Interfacial Engineering of Ni Domain with Alumina Ensembles to Enhance Coke-Resistance for Durable Hydrogenolysis

Owing to its unique multifunctionality, Ni has been extensively employed in diverse catalytic systems; however, its performance is severely constrained by pronounced coking that results in rapid catalyst deactivation. Herein, we report a strategy for enhancing coke resistance of Ni-based catalyst by surface modification with interfacial AlOx. Specifically, AlOx ensembles were constructed on supported Ni nanoparticles by high-temperature reduction, generating abundant Ni-Al interfaces.
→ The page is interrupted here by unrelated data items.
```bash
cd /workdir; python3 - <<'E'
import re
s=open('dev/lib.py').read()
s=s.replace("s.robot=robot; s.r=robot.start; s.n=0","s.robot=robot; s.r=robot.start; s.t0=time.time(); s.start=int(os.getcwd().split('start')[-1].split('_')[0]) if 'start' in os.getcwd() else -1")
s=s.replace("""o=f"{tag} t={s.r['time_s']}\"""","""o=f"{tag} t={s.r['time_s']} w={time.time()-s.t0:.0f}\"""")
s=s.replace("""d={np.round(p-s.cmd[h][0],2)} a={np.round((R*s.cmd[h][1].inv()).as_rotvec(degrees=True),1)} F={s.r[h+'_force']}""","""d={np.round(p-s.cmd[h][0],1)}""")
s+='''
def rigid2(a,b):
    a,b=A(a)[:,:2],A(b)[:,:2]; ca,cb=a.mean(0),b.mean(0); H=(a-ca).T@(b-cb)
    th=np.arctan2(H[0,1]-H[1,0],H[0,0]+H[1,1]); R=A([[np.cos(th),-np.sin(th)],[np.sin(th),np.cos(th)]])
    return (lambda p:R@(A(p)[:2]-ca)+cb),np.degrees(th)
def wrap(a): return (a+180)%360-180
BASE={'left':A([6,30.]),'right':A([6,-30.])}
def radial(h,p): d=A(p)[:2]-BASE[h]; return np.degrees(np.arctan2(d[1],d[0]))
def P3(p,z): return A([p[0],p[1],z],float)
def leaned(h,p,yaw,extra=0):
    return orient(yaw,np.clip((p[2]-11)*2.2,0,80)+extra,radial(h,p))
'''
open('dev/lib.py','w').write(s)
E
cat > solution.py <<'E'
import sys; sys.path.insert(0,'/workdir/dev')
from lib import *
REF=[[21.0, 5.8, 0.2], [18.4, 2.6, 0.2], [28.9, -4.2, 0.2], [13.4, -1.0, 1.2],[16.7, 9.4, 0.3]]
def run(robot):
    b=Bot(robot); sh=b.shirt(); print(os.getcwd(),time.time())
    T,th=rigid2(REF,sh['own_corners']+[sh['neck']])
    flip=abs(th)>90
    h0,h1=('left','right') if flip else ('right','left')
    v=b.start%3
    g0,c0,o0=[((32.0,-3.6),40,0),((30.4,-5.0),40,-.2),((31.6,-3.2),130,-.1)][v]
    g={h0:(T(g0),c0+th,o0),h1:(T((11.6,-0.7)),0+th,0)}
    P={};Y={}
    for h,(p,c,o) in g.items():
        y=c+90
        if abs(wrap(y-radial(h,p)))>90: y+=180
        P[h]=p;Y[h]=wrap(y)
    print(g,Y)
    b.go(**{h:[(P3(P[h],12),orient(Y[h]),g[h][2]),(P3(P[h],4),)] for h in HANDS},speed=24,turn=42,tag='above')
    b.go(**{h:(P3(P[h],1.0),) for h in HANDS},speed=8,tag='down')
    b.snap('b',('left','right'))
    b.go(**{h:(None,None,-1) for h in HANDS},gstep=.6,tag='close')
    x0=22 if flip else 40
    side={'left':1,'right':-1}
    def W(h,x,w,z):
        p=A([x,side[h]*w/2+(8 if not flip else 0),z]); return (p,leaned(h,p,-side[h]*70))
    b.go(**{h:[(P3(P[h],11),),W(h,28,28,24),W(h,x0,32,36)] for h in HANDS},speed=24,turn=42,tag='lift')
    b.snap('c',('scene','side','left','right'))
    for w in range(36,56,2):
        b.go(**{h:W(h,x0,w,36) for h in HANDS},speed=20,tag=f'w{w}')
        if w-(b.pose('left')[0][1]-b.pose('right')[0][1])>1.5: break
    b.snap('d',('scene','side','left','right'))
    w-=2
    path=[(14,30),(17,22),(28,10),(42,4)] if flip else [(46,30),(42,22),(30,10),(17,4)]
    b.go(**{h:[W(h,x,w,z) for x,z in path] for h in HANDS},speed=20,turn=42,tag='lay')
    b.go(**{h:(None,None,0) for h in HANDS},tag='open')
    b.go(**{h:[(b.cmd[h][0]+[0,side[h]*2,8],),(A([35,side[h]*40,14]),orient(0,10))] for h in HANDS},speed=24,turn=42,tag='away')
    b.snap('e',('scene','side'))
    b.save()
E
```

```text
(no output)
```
This strengthens Ni-Al electronic interactions and decreases the electron density of Ni domains, thereby attenuating the surface basicity. In tandem aqueous-phase reforming (APR, for hydrogen generation) and C-O bond hydrogenolysis (for depolymerization of etheric aromatics), this tailored surface property substantially raises the energy barrier for aldol condensation of APR intermediates—a key undesired side reaction responsible for carbon-chain growth. Consequently, carbonaceous deposition is suppressed, enabling durable tandem APR-hydrogenolysis. In contrast to bare Ni nanoparticles that undergo near-complete deactivation within six cycles, the AlOx-modified Ni sustains stable APRhydrogenolysis performance. This work provides an interface-engineering strategy to enhance the coke resistance while preserving the essential functionalities of the catalysts.